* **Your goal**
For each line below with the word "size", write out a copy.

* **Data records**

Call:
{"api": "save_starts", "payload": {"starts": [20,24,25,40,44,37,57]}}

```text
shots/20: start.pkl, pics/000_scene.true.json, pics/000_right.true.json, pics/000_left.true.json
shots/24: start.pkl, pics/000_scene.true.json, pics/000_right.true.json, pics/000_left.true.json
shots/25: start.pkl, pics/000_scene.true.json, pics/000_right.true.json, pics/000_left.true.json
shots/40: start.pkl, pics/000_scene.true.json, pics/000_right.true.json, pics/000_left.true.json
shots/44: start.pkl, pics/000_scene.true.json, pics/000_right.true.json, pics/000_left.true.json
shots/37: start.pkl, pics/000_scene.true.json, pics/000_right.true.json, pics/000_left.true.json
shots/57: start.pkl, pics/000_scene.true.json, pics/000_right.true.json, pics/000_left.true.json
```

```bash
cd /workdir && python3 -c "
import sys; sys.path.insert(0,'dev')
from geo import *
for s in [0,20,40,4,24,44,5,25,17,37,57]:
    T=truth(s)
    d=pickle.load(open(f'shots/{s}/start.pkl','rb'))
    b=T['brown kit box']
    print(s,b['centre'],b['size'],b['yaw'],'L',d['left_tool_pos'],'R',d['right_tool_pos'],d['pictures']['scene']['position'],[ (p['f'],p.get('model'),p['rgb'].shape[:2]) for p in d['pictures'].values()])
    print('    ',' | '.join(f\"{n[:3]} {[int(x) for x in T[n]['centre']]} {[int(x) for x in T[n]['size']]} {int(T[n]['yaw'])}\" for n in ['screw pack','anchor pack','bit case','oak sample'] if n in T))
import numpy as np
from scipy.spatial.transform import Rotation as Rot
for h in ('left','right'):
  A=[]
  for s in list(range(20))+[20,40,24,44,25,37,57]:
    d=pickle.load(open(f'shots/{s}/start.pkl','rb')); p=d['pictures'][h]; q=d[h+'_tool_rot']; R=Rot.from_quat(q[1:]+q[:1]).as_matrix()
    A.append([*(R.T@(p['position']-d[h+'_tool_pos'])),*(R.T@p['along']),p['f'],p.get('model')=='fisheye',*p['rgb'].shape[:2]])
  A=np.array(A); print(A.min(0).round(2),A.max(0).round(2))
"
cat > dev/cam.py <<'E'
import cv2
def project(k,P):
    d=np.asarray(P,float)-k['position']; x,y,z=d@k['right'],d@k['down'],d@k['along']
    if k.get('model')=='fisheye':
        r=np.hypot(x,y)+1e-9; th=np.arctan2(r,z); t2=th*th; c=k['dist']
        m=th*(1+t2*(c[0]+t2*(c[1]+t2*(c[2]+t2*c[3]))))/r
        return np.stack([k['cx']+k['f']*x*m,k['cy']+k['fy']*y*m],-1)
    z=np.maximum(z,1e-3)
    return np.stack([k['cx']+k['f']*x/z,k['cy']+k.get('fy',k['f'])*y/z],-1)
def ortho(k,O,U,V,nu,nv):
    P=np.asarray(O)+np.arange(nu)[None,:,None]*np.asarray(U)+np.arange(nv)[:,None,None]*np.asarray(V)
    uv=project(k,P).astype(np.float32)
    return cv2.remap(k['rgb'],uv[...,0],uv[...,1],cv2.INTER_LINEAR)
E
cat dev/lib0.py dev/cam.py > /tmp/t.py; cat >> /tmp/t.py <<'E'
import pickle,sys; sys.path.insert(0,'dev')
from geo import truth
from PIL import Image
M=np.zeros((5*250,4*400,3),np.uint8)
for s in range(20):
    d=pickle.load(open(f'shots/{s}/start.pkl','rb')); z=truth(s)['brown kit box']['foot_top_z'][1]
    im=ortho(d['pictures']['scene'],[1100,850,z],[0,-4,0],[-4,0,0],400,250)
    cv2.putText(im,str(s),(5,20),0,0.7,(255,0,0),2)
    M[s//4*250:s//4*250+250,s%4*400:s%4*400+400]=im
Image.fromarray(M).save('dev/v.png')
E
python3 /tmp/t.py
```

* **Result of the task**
    print(s,b['centre'],b['size'],b['yaw'],'L',d['left_tool_pos'],'R',d['right_tool_pos'],d['pictures']['scene']['position'],[ (p['f'],p.get('model'),p['rgb'].shape[:2]) for p in d['pictures'].values()])
    print('    ',' | '.join(f\"{n[:3]} {[int(x) for x in T[n]['centre']]} {[int(x) for x in T[n]['size']]} {int(T[n]['yaw'])}\" for n in ['screw pack','anchor pack','bit case','oak sample'] if n in T))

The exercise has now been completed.